Analog Input Waveform Capture
Magnetic transformers are used to scale-down the incoming analog signals from the
source instrument transformers. The analog signals are then passed through a 960 Hz low
pass anti-aliasing filter. All signals are then simultaneously captured by sample and hold
buffers to ensure there are no phase shifts. The signals are converted to digital values by a
12-bit A/D converter before finally being passed on to the CPU for analysis.
Both current and voltage are sampled thirty-two times per power frequency cycle. These
‘raw’ samples are scaled in software, then placed into the waveform capture buffer, thus
emulating a fault recorder. The waveforms can be retrieved from the relay via the EnerVista
SR3 Setup software for display and diagnostics.

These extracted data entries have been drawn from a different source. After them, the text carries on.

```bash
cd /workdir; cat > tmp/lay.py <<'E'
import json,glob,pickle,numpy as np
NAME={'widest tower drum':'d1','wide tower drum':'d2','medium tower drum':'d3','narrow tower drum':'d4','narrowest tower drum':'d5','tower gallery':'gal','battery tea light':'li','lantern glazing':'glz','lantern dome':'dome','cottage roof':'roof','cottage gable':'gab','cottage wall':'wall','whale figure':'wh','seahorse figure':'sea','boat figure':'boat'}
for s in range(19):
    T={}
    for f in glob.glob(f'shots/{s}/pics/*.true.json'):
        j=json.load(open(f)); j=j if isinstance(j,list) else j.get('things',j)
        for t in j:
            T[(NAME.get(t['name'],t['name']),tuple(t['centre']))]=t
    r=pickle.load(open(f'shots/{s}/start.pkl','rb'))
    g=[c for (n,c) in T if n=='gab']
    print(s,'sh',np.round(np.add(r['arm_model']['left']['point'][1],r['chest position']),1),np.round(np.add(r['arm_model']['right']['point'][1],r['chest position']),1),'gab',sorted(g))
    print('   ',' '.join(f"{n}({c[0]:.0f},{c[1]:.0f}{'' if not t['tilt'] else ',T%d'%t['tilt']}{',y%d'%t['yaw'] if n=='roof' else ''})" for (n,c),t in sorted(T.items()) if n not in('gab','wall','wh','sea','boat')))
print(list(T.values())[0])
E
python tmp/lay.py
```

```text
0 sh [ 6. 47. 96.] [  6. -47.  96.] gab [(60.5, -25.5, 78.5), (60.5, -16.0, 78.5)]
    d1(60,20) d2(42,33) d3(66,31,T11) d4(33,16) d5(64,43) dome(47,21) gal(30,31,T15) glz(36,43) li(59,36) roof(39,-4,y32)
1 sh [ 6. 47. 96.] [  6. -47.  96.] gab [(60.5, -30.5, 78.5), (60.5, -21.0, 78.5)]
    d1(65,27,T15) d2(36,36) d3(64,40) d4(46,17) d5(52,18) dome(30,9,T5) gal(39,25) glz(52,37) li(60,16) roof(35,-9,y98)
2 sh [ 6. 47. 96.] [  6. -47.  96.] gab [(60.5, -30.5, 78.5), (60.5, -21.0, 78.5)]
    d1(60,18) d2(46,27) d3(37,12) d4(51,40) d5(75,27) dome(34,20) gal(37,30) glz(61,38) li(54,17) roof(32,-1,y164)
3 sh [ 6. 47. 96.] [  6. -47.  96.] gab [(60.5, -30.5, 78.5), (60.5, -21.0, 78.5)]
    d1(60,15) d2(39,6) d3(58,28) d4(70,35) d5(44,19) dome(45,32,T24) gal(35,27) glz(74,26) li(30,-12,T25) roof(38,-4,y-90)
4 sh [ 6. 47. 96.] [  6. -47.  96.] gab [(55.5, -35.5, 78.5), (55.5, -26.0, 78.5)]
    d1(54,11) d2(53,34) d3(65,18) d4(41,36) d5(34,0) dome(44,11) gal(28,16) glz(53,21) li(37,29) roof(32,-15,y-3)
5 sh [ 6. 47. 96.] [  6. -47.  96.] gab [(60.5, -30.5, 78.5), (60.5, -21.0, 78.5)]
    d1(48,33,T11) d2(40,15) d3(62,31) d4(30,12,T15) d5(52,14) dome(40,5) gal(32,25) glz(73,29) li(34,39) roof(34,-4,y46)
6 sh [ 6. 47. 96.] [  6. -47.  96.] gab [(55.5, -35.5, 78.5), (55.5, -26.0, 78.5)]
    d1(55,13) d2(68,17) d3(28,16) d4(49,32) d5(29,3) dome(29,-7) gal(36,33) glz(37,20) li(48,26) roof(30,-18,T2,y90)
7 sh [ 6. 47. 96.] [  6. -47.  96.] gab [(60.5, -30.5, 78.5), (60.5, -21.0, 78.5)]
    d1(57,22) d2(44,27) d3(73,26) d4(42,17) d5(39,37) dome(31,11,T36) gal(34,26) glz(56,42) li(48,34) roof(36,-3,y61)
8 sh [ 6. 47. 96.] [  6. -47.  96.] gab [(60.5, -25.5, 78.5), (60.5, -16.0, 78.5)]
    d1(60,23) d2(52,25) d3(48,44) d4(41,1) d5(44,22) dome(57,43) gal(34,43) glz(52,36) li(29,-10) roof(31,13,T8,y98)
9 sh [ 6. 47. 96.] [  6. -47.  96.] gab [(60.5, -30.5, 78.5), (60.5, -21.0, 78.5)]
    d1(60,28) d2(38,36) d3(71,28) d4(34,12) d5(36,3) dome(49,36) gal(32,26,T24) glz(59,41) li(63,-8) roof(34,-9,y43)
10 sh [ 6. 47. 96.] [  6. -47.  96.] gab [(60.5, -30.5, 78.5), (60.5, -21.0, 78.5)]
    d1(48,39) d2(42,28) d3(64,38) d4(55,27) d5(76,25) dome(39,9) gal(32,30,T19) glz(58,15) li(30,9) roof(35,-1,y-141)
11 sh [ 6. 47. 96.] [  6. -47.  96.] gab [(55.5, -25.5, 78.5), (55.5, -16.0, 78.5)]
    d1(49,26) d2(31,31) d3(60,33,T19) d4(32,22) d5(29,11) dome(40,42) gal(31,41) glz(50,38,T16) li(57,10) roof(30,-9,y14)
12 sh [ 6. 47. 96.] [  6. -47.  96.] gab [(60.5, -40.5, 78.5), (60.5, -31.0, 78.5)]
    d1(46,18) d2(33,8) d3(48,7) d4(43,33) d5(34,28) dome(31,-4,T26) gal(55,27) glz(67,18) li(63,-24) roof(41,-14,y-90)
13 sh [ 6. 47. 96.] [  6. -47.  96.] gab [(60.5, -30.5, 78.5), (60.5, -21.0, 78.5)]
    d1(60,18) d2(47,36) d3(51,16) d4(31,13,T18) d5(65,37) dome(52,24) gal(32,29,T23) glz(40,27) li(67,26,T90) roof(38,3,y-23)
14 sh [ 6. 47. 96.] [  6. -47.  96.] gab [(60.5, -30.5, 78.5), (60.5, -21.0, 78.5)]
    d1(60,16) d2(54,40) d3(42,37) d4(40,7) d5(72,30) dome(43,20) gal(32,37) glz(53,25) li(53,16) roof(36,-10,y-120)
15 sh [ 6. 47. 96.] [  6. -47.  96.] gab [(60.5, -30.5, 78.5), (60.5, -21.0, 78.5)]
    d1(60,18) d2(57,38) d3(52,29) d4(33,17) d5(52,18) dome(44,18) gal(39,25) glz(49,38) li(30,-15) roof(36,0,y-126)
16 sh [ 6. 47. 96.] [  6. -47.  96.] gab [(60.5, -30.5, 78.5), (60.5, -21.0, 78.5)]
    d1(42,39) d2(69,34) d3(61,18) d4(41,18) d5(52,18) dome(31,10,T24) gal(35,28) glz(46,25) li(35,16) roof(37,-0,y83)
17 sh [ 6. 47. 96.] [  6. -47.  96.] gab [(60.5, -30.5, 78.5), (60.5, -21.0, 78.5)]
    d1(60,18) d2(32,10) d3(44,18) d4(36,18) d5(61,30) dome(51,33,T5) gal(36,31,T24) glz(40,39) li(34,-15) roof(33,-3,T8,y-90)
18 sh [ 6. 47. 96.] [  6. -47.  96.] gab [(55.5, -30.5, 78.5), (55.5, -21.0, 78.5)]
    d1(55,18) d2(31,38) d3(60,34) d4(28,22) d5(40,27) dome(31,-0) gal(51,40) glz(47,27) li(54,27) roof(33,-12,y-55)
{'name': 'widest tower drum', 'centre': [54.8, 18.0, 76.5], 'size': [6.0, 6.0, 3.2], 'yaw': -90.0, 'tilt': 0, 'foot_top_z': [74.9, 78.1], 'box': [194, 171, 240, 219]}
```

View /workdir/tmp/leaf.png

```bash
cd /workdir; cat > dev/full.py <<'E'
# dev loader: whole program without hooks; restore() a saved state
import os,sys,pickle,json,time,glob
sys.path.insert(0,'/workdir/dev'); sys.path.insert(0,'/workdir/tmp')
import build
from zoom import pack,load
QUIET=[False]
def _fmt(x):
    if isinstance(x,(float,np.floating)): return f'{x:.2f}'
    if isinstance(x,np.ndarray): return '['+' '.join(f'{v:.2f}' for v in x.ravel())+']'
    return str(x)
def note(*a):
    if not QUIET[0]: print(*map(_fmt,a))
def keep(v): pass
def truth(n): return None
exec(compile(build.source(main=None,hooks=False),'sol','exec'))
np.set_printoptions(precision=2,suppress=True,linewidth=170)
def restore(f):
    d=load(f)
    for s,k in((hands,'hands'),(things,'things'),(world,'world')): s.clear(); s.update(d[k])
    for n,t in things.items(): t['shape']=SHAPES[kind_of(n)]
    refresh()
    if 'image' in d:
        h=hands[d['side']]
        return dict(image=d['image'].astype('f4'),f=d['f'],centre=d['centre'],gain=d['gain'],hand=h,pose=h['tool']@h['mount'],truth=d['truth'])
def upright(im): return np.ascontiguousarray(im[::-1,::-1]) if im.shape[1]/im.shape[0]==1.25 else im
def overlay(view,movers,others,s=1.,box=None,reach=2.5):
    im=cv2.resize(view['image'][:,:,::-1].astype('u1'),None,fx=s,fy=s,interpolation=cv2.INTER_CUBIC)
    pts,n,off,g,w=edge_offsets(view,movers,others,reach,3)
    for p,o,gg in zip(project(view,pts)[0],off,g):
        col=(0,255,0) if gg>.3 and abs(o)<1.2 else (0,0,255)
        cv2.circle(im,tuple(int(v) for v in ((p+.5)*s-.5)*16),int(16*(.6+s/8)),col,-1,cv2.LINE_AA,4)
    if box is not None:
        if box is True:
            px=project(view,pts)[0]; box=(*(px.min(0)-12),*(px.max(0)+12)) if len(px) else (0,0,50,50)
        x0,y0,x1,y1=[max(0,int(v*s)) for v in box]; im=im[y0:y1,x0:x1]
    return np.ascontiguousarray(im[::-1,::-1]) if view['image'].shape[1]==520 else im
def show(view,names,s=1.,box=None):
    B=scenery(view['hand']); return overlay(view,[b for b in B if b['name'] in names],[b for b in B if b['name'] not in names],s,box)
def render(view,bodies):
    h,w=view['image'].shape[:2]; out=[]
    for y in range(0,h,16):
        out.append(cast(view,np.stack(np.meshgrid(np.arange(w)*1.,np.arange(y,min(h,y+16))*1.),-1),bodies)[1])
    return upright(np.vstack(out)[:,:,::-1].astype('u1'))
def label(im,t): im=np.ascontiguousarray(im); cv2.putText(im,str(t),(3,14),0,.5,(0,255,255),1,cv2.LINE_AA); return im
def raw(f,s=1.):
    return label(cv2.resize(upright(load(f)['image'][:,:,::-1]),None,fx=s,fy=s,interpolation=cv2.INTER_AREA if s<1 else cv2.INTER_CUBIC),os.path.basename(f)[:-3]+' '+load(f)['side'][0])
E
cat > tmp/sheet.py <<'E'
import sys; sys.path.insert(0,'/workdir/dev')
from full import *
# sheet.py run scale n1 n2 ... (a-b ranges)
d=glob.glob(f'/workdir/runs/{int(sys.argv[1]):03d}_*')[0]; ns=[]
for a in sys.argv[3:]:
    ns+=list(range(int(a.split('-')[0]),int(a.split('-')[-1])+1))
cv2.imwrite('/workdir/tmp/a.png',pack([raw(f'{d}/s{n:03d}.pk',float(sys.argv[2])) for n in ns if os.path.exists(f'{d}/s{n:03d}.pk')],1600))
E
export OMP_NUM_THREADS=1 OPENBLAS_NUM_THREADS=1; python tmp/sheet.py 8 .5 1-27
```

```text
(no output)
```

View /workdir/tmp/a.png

Phasors, Transients, and Harmonics
Current waveforms are processed twice every cycle with a DC Offset Filter and a Discrete
Fourier Transform (DFT). The resulting phasors have fault current transients and all
harmonics removed. This results in an overcurrent relay that is extremely secure and
reliable; one that will not overreach.
Processing of AC Current Inputs
The DC Offset Filter is an infinite impulse response (IIR) digital filter, which removes the DC
component from the asymmetrical current present at the moment a fault occurs. This is
done for all current signals used for overcurrent protection; voltage signals bypass the DC
Offset Filter. This filter ensures no overreach of the overcurrent protection.
The Discrete Fourier Transform (DFT) uses exactly one sample cycle to calculate a phasor
quantity which represents the signal at the fundamental frequency; all harmonic
components are removed. All subsequent calculations (e.g. RMS, power, etc.) are based
upon the current and voltage phasors, such that the resulting values have no harmonic
components.
Protection Elements
The protection elements are processed four times per power cycle. The protection
elements use RMS current, based on the magnitude of the phasor. Hence, protection is
impervious to both harmonics and DC transients.